Tell me RGB is the trend of CES 2026. Without saying it.

Why call it True RGB?

Don’t buy the Bravia 7 or the Bravia 9. Without the “II” at the end. Those are mini-LEDs. Traditional stuff. Blue light hitting quantum dots to pretend to be red and green.

It looks good. Sure. But it’s still a lie.

Mini-LED can’t cover 100% of the color gamut. Humans see a spectrum these screens miss. The new “True RGB” panels change that. Red LEDs. Green LEDs. Blue LEDs. Three independent light sources doing the work themselves. No dots. No filtering.

Sony calls the chip handling this the RGB Backlight Master Drive Pro. It sounds like a Gundam mode. It does two things. It kills blooming. It pushes brightness.

The result is uniform color. You sit on the far left of the couch. The image stays vibrant. Just like an OLED. Except OLEDs hate windows.
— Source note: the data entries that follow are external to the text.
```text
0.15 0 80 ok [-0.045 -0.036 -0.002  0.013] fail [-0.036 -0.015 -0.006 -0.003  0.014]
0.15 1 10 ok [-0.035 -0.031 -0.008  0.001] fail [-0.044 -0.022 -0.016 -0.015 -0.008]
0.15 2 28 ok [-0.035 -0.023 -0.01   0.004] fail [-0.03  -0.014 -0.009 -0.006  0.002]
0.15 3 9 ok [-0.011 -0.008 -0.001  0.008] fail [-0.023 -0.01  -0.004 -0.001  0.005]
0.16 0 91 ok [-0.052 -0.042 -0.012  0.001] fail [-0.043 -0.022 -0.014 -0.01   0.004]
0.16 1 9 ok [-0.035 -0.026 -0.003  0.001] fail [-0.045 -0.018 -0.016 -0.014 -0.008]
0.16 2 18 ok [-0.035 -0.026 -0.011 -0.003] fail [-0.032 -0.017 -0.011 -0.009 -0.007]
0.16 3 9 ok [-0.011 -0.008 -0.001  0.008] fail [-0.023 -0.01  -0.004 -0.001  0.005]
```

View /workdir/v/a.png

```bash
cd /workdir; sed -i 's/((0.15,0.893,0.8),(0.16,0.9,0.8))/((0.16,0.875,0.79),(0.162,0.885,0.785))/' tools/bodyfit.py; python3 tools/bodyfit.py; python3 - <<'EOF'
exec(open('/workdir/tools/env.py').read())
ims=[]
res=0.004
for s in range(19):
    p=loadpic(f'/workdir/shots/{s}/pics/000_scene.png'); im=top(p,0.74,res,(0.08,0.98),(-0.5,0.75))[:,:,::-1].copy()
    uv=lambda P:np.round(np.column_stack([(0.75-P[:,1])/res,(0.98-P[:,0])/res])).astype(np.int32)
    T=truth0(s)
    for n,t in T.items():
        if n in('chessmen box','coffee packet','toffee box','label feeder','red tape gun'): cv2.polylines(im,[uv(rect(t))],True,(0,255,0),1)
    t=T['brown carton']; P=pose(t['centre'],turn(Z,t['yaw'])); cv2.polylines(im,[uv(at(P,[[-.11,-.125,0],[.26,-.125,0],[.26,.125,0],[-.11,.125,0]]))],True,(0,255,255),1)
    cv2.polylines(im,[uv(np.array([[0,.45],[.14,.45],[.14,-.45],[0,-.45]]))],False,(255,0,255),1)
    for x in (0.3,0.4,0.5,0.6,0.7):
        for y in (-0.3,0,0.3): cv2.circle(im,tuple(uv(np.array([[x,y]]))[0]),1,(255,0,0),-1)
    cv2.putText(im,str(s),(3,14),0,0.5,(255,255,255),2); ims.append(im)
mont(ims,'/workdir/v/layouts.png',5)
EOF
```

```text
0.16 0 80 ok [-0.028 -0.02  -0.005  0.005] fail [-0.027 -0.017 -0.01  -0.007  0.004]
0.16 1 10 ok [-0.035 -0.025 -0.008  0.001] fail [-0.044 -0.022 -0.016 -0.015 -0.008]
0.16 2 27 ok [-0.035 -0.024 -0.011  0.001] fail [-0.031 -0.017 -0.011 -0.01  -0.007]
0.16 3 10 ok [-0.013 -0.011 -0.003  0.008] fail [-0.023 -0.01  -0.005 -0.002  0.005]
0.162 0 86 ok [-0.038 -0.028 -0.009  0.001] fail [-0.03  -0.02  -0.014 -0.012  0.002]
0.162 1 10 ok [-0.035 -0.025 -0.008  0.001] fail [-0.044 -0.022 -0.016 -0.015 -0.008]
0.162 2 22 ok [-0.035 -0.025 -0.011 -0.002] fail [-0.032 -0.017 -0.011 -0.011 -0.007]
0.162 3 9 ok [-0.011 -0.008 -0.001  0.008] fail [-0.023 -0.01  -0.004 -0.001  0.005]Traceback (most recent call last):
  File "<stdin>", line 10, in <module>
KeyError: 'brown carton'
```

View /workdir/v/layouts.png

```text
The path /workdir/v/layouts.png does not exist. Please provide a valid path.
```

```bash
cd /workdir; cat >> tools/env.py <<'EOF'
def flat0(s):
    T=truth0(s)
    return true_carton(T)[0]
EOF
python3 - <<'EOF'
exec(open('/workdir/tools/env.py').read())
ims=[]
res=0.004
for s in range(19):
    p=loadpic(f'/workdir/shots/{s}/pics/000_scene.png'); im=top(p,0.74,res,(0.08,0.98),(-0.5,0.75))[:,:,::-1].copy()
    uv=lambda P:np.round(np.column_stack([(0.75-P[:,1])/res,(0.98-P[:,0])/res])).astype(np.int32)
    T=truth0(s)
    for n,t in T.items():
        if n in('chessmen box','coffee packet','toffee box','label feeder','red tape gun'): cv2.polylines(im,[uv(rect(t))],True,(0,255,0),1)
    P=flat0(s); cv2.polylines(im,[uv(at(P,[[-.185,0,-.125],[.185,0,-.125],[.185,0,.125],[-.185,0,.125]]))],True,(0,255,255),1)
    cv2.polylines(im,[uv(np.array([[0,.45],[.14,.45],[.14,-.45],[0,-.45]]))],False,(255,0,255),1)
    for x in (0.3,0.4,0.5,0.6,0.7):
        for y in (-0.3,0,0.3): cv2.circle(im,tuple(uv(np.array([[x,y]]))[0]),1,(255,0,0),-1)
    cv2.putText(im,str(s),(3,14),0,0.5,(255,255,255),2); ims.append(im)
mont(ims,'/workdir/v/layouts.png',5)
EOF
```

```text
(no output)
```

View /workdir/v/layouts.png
Sony’s RGB tech handles sunlight. Actually handles it. There’s an “Ambient Optimization” feature that adjusts the picture to your room lighting automatically. Smart. Because most people still live with windows.

The 7 II: Entry-level RGB?

Let’s talk money.

  • 50-inch: $1,599 (Summer launch)
  • 55-inch: $2,099
  • 65-inch: $2,599
  • 75-inch: $3,099
  • 85-inch: $3,999
  • 98-inch: $8,999

Notice that 50-inch size.

Sony is the only brand making a 50-inch TV with this tech. When it lands this summer it’ll likely shift the market. Right now the 55-inch sits at $2,099 which isn’t wild. Consider the Bravia Theater Trio costs $2,19. A stereo system costs more than a half-hundred-inch True RGB display. That tracks.

The 9 II: Expensive and matte

The 9 II is where the money goes to die. Or the image gets perfect. Hard to say which comes first.

It gets advanced backlight controllers. A glare-free screen. Sony calls it “Immersive Black Screen Pro.” We saw it. No glare. Not a hint of reflection. It acts like an art frame when it’s off. There’s an art mode. Sony even built an app to feed it high-res images.

Is it an art TV? Technically no. It functions like one.

Here is the pain for your wallet.

  • 65-inch: $3,599
  • 75-inch: $4,599
  • 85-inch: $6,499
  • 115-inch: $30,999 (Fall launch)

Thirty grand. For a TV the size of a door.

The 115-inch doesn’t come until autumn. The smaller ones are live now. If you have deep pockets and a large living room you probably don’t care about the date. If you’re like the rest of us… well. We’ll see what the summer brings for that 50-inch model.

Will Sony dominate the color wars now? Probably. Until the 9-inch model shows up. Then everything changes.